His fingers were moving; he’d caught onto something again. Something caught flame in his head and it showed in his limbs, disrupting them. His brow had furrowed; he’d pulled his knee in closer. She could see the lines on his stomach where his abdomen had been compressed. The slope of his torso to his hips was more obvious now, and everything was all wrong. He was himself again, precisely the way that she’d always known she would never be able to capture.
“Stop,” she said, and his thoughts jolted back from wherever they’d gone, his attention snapping back to hers. “You’re moving too much.”
“Oh.” He shifted, trying to adjust himself. “Like this?”
“No, Aldo, not—” She sighed, setting her sketchpad down and coming over to him, readjusting him. “Leg here, hands here. Relax your fingers,” she said, shaking out his knuckles, and he gave her a look of amusement. “No, relax them, just—here, let me—”
She slid her fingers between his, curling and uncurling his hand with hers, and then let her fingers drape smoothly over his knee, silently beckoning for his to do the same. She waited, palm resting warmly over his knuckles, and then gradually, finger by finger, he relaxed.
She could feel the stillness in his torso; he wasn’t breathing. She’d told him to breathe, and of course he hadn’t listened. “Breathe,” she instructed, and his fingers tensed again. “Aldo,” she said, exasperated, and then, nudging him over, she sat beside him, fixing things as she went.
Knee like this, yes, thank you. Arm like this. Curve the hand, yes, like that, let it fall.
She turned, his eyes rising from where they’d been on her neck.
She couldn’t prevent the urge to know his thoughts. She wanted to lace them between her fingers, to root them in her hands, to twine them around her limbs until he’d secured her within the invisible web of his carefully ordered madness.

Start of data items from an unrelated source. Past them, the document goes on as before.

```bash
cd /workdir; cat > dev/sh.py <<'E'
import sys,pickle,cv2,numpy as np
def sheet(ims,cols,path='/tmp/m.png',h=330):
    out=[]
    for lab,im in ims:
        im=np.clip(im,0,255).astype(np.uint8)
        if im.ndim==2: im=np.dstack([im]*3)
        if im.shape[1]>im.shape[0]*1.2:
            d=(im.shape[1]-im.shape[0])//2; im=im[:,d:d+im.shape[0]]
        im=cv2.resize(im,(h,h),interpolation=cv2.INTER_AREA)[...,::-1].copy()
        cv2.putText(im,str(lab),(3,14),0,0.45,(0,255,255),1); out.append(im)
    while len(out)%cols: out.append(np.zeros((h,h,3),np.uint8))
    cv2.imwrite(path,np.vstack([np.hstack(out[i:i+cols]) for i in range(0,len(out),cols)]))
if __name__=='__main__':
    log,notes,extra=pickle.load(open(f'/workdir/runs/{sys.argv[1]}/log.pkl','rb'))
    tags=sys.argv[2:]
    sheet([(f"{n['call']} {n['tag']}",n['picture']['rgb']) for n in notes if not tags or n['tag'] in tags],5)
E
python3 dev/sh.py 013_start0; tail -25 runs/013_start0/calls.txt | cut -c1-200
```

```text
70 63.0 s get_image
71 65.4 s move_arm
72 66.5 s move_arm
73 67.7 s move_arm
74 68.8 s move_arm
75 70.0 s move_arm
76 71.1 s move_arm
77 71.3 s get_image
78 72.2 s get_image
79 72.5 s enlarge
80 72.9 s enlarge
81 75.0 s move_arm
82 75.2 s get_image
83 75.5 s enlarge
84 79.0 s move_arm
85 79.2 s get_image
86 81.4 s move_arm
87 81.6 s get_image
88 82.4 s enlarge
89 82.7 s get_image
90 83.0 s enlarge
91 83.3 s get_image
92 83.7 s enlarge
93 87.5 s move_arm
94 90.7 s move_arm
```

“Time,” she asked him, “or bees?”
“Just regular old quantum groups this time,” he said, gently. She felt the words as if he’d placed them in her hands. “I don’t actually think about bees as much as you think I do.”
“What’s it like,” she murmured, “thinking so much that your whole body changes?”
“Fairly normal by now.” He paused. “When I’m not in motion, I feel sort of … stagnant.”
“Racing thoughts make the rest of you want to run, too?”
“Something like that, yeah.”
She ran her fingers over his knuckles, flexing and unflexing them.
You and me, she thought rhythmically, you-and-me.
“Can I tell you the truth?” she asked, not looking at him.
He leaned forward, his cheek brushing her shoulder, and nodded.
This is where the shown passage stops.